The Volvo & America's Cup who are too expensive right now, so the MOD70s are maybe his best option?


If outsiders' comments on the internet are anything to go by ! <_< An interview of FC on french daily Le Figaro http://www.lefigaro....de-groupama.php triggered a few comments.

Amongst other things Frank said:

" Mod 70 races are decided on very small differences and the best trained crews are ahead on a regular basis. Tactically it is very pleasing, but the race's standard is far from what the Volvo is. Pitifully there are no true international crews, Oman apart. No Australians, no Kiwis, no US. We are missing that, it's a bit like Port-La-Foret again...."

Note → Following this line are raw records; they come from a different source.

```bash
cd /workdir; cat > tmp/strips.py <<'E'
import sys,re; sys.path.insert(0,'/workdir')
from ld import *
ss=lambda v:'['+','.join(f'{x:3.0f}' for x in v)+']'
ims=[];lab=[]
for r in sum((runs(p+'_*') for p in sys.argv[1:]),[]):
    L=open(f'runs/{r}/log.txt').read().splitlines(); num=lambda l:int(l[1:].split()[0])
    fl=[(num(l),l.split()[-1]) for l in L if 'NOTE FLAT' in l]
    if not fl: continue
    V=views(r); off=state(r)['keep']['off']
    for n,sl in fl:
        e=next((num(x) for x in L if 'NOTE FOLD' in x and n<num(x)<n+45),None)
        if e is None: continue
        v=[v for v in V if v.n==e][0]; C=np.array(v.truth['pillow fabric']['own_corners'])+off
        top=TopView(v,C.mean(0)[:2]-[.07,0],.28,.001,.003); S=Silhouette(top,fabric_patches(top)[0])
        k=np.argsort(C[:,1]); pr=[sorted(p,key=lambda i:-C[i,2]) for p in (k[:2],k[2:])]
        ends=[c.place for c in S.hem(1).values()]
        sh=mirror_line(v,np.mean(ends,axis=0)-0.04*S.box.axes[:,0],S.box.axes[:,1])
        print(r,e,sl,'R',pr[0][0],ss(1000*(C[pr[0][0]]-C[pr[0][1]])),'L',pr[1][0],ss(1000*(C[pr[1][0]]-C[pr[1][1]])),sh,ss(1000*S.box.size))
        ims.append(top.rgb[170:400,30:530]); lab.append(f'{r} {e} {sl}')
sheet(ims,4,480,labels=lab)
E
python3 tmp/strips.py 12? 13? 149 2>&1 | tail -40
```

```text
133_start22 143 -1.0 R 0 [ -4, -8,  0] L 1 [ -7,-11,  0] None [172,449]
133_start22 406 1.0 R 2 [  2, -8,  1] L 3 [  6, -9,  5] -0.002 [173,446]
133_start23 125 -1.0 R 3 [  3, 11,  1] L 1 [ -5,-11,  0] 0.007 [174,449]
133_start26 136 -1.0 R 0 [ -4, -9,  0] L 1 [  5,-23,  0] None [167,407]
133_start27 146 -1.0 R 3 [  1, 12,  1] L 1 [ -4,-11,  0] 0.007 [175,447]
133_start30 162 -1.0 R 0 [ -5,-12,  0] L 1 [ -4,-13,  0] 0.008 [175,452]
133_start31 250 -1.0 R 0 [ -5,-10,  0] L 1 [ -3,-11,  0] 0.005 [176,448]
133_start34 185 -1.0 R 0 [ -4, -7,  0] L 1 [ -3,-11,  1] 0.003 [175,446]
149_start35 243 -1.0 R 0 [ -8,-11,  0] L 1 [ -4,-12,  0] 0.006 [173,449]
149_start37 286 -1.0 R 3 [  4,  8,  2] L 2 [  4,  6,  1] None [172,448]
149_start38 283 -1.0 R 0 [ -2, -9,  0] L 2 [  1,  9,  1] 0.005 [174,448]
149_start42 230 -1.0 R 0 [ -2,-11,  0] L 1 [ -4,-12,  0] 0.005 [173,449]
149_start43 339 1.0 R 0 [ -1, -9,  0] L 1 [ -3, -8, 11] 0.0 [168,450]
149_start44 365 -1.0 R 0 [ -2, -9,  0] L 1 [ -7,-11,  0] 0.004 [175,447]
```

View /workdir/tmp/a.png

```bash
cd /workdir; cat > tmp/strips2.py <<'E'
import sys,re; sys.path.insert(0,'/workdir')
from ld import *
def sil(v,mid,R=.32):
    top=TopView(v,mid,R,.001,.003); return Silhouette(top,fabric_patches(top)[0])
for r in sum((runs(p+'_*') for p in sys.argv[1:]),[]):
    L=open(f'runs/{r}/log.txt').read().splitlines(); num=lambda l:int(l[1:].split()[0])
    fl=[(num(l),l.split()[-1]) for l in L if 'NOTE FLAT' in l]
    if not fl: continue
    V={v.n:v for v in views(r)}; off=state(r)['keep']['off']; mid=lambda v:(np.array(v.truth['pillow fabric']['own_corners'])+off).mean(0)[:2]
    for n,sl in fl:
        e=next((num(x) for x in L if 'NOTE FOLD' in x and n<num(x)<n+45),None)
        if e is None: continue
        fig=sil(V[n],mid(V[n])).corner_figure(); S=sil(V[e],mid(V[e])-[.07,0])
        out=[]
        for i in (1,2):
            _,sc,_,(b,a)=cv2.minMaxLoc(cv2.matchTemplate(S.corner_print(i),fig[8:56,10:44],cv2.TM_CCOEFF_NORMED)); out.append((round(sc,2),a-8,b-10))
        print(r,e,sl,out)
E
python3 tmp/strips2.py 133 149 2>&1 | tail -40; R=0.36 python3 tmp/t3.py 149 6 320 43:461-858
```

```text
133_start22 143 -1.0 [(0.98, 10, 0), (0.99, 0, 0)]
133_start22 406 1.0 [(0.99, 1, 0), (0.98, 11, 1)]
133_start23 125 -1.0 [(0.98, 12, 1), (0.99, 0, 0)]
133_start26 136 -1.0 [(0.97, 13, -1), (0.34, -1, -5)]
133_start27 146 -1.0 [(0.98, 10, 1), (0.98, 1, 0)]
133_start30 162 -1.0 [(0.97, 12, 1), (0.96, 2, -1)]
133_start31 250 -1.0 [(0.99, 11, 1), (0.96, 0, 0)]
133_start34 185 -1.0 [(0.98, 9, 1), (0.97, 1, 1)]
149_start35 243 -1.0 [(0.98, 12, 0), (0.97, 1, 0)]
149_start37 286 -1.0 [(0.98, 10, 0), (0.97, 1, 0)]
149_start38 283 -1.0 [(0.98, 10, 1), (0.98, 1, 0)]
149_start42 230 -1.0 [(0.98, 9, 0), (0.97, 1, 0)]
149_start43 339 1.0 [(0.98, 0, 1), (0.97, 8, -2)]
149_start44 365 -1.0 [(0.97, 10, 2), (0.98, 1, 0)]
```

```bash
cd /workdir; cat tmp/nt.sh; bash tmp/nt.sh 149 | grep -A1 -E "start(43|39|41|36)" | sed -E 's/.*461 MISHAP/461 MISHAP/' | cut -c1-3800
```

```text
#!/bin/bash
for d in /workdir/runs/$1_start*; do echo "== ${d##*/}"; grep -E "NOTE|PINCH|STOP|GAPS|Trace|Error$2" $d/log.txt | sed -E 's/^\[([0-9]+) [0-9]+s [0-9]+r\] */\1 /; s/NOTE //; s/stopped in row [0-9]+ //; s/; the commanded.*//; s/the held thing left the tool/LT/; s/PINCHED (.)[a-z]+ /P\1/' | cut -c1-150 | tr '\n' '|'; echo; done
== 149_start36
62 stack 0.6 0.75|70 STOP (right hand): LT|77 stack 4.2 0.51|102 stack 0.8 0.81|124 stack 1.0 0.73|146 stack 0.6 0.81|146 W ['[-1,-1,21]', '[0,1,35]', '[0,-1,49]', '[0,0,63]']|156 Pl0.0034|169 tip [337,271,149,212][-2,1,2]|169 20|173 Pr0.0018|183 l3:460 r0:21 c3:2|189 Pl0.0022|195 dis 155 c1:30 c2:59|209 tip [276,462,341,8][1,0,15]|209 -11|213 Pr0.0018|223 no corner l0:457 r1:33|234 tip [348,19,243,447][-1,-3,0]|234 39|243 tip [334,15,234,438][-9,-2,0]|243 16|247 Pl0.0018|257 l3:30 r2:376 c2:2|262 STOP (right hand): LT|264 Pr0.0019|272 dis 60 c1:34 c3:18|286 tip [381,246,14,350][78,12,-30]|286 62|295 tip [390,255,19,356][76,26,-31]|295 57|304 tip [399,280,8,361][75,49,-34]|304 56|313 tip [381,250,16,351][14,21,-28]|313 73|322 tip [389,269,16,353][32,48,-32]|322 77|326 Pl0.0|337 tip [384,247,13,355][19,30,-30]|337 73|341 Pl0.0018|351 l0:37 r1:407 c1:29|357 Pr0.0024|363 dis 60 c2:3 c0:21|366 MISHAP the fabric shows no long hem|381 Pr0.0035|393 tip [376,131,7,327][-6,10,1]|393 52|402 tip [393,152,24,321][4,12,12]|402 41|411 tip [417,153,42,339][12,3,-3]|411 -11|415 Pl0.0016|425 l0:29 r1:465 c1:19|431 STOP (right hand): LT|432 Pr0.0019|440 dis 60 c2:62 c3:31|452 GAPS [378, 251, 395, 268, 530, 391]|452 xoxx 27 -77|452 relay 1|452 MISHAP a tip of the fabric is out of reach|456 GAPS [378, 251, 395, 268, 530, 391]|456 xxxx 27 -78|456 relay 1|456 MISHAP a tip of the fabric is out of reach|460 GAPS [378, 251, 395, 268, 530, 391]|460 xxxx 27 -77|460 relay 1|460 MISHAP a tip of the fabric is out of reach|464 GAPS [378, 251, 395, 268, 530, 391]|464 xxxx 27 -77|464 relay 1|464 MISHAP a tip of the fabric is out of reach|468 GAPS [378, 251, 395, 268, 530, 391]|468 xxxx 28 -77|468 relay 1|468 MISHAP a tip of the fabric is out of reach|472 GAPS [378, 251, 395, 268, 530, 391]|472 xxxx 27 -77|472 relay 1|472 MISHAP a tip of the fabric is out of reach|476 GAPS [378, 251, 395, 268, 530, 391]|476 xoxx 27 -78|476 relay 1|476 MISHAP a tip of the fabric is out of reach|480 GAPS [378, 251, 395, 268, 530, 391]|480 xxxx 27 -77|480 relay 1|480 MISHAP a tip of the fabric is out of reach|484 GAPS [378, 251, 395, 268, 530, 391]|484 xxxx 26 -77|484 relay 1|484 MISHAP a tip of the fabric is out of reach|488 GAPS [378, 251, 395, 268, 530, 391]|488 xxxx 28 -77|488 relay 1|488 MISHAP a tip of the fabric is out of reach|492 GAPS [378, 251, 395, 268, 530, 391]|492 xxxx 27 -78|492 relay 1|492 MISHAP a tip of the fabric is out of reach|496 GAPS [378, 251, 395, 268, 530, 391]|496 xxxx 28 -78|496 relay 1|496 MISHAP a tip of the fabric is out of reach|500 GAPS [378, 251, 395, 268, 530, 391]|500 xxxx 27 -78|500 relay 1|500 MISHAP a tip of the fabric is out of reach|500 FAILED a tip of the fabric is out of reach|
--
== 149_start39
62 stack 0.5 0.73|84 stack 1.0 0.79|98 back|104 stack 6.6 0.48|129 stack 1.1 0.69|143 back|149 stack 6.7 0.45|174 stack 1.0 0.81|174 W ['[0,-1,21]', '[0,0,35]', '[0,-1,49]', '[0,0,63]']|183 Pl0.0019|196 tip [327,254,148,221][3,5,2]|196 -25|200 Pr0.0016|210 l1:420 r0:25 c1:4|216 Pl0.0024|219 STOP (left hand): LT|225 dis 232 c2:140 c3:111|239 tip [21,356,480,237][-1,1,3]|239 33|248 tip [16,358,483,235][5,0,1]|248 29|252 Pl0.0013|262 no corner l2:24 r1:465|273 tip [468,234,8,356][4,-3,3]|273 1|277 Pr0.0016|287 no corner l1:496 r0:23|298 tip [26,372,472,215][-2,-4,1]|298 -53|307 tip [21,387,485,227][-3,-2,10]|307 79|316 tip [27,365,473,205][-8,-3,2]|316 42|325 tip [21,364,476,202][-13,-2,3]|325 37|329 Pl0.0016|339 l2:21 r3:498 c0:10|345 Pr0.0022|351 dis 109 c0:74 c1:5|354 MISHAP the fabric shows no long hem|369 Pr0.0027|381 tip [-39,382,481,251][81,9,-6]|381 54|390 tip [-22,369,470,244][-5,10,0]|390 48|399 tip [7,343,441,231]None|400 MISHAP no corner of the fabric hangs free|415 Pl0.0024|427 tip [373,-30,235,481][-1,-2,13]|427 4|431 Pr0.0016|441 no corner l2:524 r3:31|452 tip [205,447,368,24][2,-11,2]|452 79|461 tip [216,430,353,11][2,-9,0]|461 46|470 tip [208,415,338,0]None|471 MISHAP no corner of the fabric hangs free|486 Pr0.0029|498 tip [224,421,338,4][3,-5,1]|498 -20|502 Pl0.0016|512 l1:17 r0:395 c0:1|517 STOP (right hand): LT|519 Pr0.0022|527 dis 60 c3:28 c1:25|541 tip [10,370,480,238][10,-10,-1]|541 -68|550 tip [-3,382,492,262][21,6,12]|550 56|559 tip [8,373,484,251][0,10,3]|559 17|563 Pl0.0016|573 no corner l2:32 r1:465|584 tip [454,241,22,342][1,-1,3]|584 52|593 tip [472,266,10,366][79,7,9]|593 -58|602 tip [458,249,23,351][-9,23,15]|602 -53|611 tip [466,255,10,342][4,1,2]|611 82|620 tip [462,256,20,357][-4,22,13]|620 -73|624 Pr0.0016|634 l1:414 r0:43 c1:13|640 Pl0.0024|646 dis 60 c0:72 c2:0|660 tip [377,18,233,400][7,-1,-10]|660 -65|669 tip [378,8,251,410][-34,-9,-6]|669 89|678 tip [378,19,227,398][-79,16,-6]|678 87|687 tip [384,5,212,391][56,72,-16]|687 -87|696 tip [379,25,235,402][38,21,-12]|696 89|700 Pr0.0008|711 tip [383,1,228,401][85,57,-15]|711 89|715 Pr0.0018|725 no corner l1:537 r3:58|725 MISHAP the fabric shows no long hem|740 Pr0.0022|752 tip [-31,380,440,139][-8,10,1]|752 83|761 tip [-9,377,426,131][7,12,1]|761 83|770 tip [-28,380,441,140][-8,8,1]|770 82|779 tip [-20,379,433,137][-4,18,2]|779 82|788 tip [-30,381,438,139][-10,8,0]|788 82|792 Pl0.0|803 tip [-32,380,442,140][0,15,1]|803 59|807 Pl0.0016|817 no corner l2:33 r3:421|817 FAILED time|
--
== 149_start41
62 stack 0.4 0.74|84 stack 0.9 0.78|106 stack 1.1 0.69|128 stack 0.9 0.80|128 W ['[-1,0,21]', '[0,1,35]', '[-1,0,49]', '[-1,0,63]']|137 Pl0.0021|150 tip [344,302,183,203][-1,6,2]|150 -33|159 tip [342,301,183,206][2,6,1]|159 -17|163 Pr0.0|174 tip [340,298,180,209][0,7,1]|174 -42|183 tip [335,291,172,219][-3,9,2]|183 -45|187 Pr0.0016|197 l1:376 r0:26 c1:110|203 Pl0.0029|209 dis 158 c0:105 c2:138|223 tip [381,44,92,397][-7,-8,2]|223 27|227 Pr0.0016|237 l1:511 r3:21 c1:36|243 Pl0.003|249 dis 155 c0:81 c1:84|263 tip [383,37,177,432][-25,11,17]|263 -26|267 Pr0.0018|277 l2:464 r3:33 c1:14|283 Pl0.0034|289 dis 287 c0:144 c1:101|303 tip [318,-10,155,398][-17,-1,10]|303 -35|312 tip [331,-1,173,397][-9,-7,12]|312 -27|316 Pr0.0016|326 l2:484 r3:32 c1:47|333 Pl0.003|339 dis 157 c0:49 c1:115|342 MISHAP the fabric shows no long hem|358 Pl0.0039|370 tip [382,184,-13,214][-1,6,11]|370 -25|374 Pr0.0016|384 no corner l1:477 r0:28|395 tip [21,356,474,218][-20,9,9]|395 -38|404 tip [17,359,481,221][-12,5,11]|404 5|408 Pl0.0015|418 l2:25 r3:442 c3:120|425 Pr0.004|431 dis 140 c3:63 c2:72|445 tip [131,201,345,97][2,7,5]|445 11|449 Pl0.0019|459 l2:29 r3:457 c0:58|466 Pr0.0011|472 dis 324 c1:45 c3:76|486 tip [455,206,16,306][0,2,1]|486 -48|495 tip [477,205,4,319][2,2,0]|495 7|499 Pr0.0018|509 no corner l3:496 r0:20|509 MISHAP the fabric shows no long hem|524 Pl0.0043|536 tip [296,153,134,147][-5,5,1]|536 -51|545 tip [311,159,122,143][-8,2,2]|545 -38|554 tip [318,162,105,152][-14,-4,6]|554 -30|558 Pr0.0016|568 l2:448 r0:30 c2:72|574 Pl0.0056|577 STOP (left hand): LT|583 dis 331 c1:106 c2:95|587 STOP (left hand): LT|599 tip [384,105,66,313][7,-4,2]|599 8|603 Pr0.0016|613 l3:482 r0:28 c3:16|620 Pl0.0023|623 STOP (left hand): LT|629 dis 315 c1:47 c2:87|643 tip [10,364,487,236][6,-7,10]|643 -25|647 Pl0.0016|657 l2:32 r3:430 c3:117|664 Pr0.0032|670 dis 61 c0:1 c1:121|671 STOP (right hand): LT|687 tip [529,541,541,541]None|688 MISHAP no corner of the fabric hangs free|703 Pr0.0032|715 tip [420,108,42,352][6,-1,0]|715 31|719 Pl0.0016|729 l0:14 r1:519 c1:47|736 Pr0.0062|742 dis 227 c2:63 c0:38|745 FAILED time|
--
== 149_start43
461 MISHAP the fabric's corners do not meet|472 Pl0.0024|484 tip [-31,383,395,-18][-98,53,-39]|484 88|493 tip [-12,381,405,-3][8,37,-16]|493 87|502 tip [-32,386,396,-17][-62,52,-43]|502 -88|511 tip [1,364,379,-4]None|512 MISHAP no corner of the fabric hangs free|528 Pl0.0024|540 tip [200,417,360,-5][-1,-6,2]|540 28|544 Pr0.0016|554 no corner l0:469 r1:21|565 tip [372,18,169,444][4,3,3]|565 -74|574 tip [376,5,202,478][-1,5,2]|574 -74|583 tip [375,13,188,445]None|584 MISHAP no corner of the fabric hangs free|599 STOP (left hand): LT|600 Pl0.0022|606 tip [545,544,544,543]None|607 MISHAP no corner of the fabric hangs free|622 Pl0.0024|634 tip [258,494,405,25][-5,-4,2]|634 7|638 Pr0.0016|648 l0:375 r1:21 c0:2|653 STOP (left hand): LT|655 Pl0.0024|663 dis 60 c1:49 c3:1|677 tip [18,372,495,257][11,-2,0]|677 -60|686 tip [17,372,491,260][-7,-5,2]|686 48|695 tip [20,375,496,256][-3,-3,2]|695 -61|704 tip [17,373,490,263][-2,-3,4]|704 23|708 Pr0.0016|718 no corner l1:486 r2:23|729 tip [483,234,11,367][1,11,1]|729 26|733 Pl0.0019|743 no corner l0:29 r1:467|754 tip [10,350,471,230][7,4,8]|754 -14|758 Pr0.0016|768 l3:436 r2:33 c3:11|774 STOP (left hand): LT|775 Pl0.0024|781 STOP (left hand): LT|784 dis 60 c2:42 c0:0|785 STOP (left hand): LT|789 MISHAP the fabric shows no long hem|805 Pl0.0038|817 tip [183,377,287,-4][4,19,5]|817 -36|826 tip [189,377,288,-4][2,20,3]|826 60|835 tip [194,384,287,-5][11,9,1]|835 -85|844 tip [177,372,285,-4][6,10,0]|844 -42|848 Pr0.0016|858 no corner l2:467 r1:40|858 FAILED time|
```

Asked whether that circuit featured in the discussions wit Groupama:

"Groupama are still considering their options. We made proposals on what we would like to do. But I am not going to tell anything about that. That is Groupama's own decision. What is certain, is that we had planned on racing the Volvo twice and that everything is set-up for it, while we are waiting for the One-Design to be available"

Sufficed for the commentators to say that he did not fancy the MOD circuit and is very much looking to another VOR.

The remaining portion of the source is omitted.